A mensagem principal que a caravana lançou aos decisores políticos, e à sociedade em
geral, “é que não é possível
promover políticas de habitação sem ter em conta os desejos, aspirações,
competências e saberes de todas as populações e
todos os grupos sociais”.
O problema é como dar a palavra a todos estes anseios.
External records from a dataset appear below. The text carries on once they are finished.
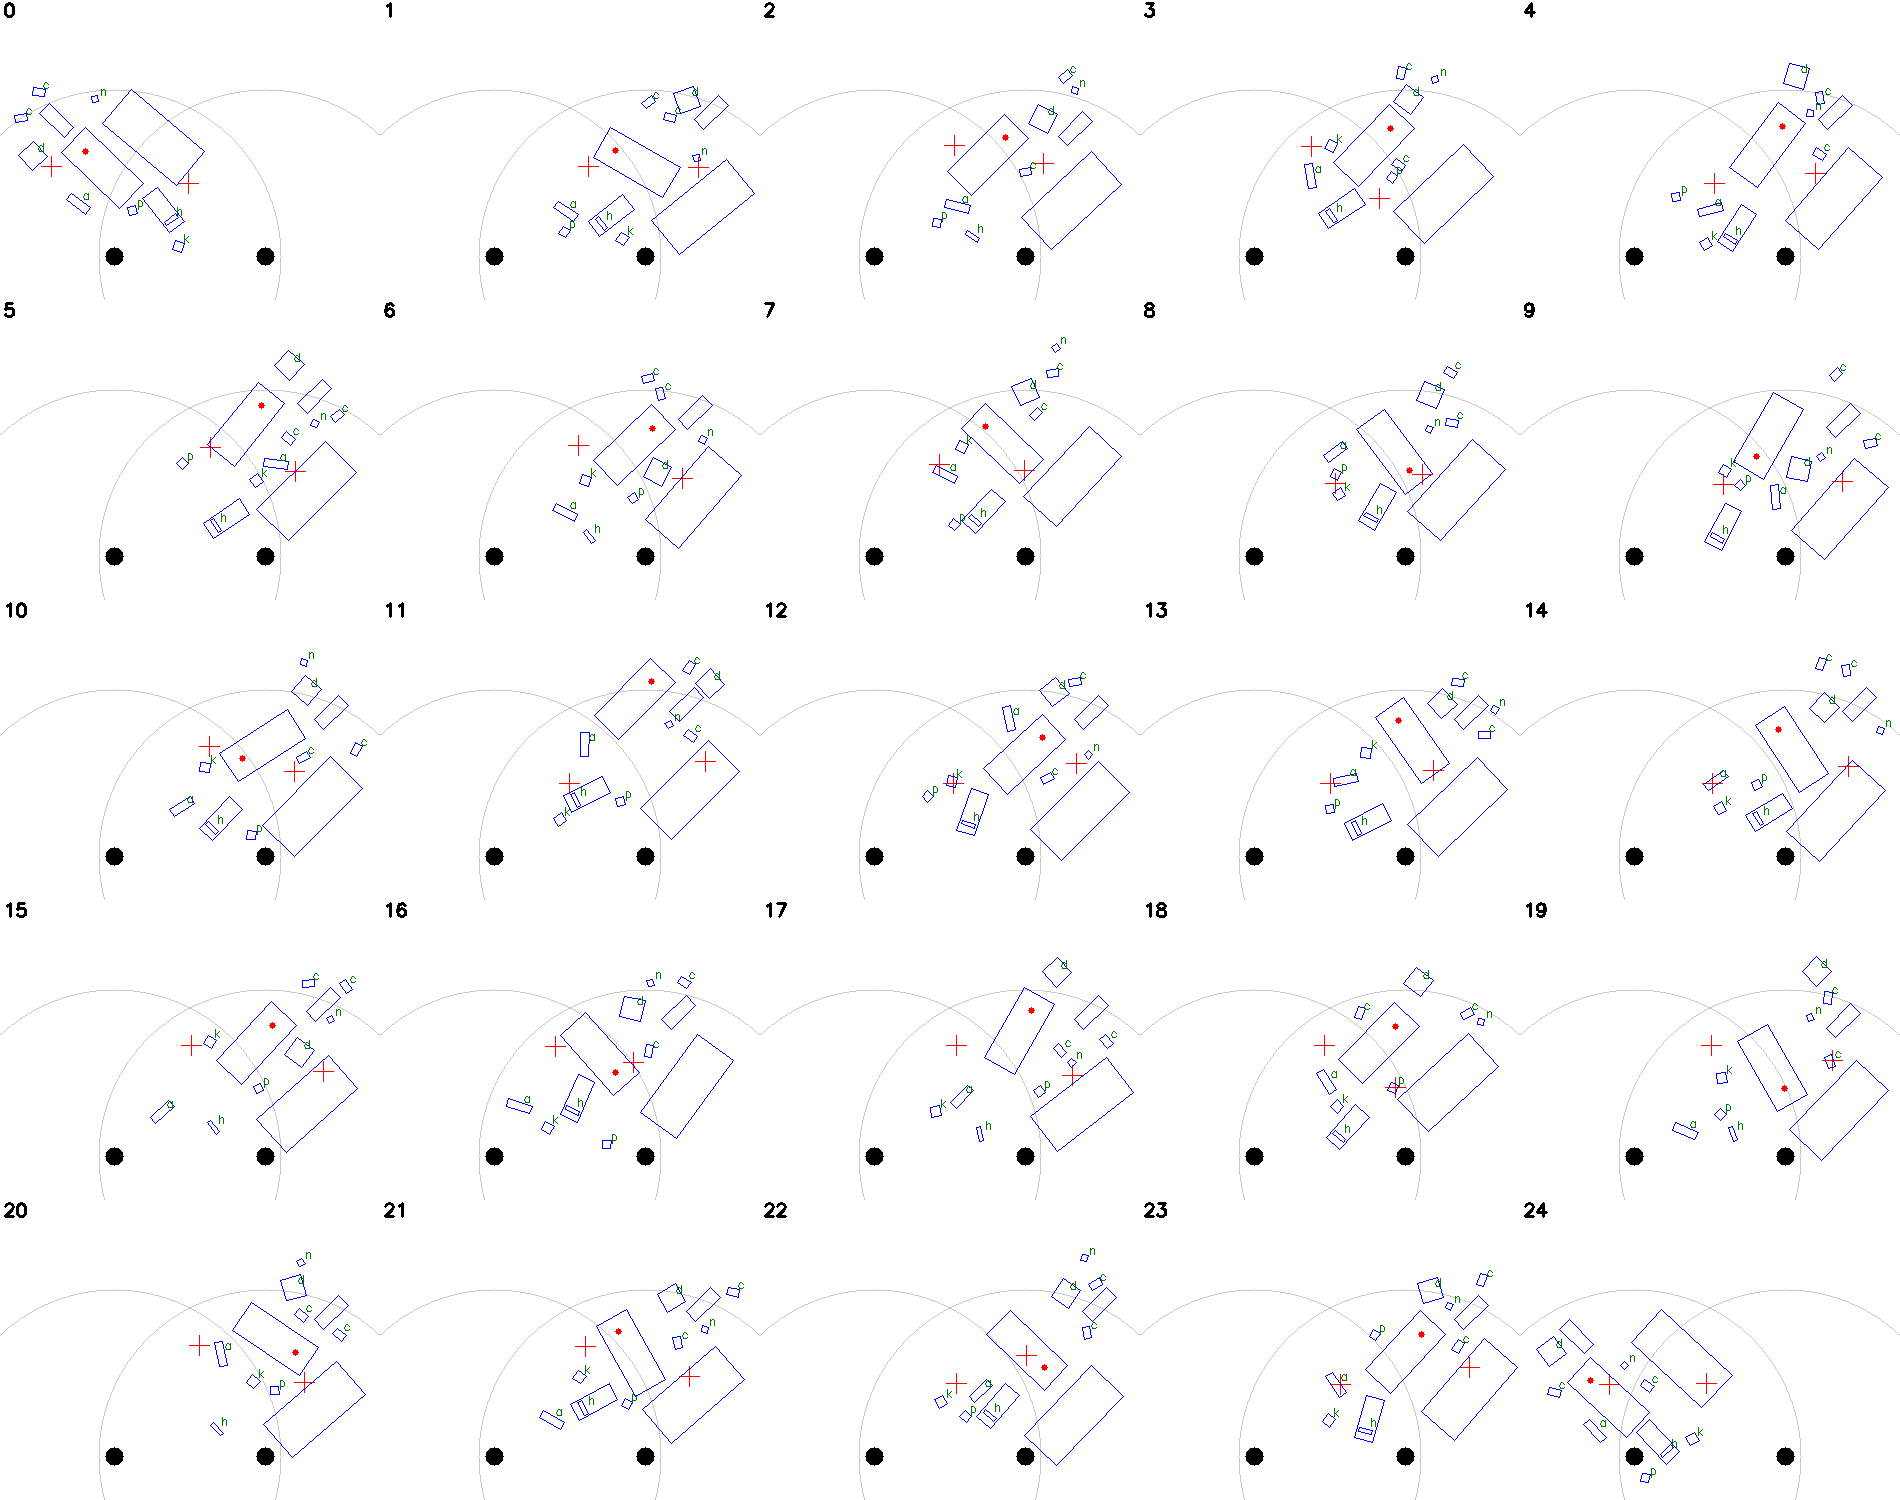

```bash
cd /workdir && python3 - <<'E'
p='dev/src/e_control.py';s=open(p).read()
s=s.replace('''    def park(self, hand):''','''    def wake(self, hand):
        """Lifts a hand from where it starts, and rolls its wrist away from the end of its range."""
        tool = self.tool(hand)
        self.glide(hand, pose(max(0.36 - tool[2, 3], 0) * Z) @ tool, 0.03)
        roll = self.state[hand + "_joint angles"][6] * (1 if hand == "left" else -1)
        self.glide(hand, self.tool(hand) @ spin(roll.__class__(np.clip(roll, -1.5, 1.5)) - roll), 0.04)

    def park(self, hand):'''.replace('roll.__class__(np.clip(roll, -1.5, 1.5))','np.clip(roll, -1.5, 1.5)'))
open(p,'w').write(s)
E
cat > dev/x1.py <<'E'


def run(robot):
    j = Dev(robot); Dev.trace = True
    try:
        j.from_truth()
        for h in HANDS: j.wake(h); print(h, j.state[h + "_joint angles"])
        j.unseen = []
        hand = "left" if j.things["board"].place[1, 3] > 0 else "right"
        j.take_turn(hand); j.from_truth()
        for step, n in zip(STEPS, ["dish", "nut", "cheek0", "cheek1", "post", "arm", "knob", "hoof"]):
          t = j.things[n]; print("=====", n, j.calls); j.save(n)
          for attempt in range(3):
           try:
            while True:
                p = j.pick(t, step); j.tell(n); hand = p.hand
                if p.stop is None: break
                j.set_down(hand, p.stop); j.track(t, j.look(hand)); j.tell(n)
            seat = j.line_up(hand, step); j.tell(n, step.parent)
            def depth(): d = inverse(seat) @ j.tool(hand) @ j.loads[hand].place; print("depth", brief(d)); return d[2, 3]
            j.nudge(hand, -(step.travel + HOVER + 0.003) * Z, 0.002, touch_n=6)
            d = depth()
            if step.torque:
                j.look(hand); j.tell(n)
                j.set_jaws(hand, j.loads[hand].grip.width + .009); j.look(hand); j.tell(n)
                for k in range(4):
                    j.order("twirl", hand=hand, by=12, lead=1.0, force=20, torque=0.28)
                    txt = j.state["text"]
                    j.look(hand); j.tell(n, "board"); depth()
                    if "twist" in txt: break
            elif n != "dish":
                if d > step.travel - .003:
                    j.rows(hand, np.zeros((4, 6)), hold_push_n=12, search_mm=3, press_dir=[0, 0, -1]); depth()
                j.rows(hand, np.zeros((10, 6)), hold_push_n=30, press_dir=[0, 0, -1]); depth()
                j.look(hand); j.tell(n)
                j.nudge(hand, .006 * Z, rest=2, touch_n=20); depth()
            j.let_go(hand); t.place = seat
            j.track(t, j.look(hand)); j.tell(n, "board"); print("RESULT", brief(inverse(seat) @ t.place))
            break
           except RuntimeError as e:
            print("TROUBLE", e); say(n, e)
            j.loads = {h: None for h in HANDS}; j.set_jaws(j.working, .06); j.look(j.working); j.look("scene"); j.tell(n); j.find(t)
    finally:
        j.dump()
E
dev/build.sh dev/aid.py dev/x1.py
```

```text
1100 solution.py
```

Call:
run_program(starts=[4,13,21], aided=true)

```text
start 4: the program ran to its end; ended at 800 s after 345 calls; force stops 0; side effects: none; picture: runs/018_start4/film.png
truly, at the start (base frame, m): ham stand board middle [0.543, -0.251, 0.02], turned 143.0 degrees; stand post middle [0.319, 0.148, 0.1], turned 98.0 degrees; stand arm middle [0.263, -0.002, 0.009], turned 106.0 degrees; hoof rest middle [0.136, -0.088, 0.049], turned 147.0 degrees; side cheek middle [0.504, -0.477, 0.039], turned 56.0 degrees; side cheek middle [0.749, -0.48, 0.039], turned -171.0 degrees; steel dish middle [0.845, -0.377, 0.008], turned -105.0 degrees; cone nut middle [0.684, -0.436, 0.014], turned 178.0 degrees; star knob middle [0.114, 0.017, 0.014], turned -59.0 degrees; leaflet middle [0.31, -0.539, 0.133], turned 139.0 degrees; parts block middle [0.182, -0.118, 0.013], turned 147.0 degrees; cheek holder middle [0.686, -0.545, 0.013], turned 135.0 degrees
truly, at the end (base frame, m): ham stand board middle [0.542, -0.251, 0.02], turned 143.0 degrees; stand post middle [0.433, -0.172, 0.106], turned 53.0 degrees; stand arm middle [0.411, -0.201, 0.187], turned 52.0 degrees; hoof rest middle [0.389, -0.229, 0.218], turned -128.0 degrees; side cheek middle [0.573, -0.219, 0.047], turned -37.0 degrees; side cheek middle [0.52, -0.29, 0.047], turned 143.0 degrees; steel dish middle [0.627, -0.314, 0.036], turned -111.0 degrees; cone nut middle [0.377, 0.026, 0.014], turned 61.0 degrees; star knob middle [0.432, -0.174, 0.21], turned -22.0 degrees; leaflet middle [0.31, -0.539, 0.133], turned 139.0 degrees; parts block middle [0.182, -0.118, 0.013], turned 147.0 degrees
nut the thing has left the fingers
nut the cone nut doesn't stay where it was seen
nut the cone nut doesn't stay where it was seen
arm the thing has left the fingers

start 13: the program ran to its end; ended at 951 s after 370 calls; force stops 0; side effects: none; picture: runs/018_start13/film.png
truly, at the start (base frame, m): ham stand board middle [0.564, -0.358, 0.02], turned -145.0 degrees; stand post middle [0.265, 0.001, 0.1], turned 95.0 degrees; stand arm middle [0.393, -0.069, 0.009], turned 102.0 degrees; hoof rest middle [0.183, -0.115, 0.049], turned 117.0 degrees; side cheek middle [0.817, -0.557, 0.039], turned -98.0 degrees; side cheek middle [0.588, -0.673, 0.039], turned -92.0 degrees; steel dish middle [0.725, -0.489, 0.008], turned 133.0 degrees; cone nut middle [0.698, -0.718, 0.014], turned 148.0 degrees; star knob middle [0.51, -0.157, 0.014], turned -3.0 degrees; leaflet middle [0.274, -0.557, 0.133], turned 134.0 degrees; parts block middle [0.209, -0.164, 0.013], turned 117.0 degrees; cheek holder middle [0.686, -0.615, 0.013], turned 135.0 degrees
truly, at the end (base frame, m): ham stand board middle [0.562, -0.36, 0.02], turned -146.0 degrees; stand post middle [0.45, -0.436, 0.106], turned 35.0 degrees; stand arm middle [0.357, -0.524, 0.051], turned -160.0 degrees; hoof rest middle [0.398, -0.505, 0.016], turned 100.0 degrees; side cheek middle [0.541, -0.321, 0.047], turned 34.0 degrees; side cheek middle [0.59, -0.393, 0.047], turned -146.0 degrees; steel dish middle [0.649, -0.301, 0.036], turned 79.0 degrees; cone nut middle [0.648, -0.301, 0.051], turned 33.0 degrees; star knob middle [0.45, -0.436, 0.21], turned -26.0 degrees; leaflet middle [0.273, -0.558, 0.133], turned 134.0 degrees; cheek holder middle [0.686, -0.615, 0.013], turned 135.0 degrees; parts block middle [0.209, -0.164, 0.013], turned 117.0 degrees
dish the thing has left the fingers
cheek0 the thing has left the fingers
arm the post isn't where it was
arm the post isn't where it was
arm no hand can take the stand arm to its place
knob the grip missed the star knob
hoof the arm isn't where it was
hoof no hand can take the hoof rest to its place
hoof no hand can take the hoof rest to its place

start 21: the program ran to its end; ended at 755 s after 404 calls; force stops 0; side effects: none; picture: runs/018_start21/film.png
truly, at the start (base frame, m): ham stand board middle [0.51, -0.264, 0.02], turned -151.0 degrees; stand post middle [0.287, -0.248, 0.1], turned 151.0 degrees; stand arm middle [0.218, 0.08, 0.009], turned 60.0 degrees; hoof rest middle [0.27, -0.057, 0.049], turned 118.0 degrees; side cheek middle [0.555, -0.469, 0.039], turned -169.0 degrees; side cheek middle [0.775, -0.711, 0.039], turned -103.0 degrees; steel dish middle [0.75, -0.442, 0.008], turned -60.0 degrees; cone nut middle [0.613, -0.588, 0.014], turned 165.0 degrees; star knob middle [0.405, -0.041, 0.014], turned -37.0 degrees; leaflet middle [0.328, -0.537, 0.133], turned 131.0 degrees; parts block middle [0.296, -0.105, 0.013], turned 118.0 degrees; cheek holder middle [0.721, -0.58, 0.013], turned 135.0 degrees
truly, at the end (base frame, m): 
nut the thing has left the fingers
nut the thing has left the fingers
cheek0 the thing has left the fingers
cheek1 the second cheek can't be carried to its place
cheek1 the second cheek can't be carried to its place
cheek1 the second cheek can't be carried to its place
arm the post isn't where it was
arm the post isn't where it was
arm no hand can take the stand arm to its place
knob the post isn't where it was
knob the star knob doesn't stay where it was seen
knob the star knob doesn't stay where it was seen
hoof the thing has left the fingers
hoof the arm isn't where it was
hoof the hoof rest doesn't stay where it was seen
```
Há situações de despejos,
casos de carência habitacional,
exemplos de indignidade que chegam às televisões e às páginas de jornais, muito por
força da acção destes movimentos.
Haverá, todavia, um muito maior número de casos e situações de que ninguém fala e de
que poucos terão conhecimento.
Metodologias tecnocráticas à parte, o levantamento das necessidades habitacionais
feito pelo IHRU ajuda a ter uma
dimensão do problema. Percebeu-se, com este levantamento, que 74% do total das mais
de 26 mil famílias a precisarem de
ser realojadas se localizava nas áreas metropolitanas: na de Lisboa era necessário
realojar 13.828 agregados; na do
Porto 5222.
Mas este levantamento não dizia tudo. Aliás, não dizia nada sobre todas as outras
carências e necessidades habitacionais
que os municípios foram convocados a identificar nas respectivas Estratégias Locais
de Habitação, documento prospectivo
necessário para se poderem candidatar a financiamento público. Aos três critérios
cumulativos considerados no
levantamento do IHRU (serem construções de grande precariedade habitacional, que
precisassem de ser demolidas e que
fossem residência permanente dos agregados) somaram-se outros dois: as questões de
sobrelotação e também as situações de
inadequação habitacional e carência financeira. Apenas 11% dos municípios já
submeteram as respectivas Estratégias
Locais de Habitação, mas só estes cobrem já 98% das necessidades habitacionais
identificadas pelo IHRU em 2018,
revelando uma realidade para lá dos números.